Comme l'émission est avant tout une émission de divertissement, il leur est interdit d'aborder les sujets de fond trop longtemps donc le sujet commence par un montage de plusieurs américains qui n'arrivent pas à prononcer correctement Buttigieg (l'anglais est une langue étrange). Ensuite, on commence à nous présenter Pete Buttigieg, on nous dit qu'il est jeune, qu'il n'est pas connu depuis longtemps, qu'il est charismatique et ambitieux et que s'il est élu, il veut réformer le système. Si vous êtes français, cette description devrait vous rappeler quelqu'un et vous terrifier mais c'est l'angle choisi par le reportage. Lorsque le journaliste va voir Pete (oui, je l'appelle par son prénom, c'est plus court), il lui demande si son âge n'est pas un handicap et Pete lui répond que d'autres ont été élus jeunes en référence à notre propre président (il savait qu'il parlait à la télé française). Malheureusement, notre journaliste français ne peut pas accepter les sous-entendus, il faut que tout soit dit clairement à l'antenne, c'est le groupe TF1 tout de même, alors il le relance en lui demandant à qui il pense. C'est alors, que Pete, probablement lassé, se résout à lancer le nom de Macron pour le plus grand bonheur de notre chaîne privée.
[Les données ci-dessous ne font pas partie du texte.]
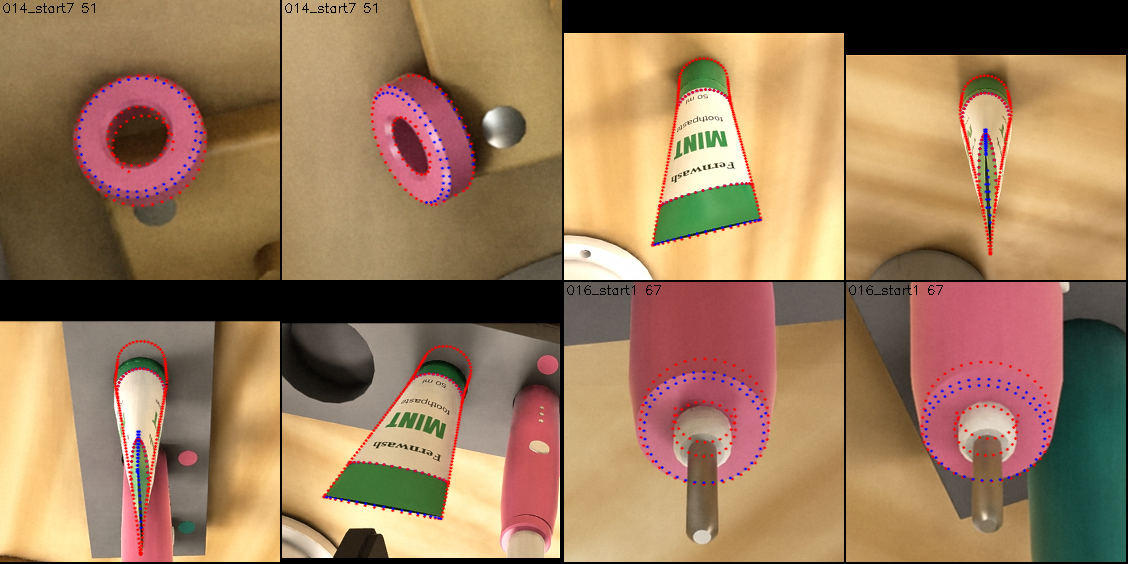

Je ne sais pas très bien où en est cette émission sur son rapport au macronisme mais il est clair que Buttigieg était présenté d'une bien meilleure manière que Castro. (12/04/2019)

Notes

* Ce soir, c'est au tour d'Amy Klobuchar de venir saluer la télé française. On verra comment elle est traitée et s'il faut que je fasse un article. C'est intéressant car Klobuchar est un peu l'inverse de Buttigieg, elle est sénatrice depuis 12 ans, on parlait d'elle avant qu'elle lance sa candidature comme quelqu'un d'important, et maintenant elle est à peine à 2% dans les sondages.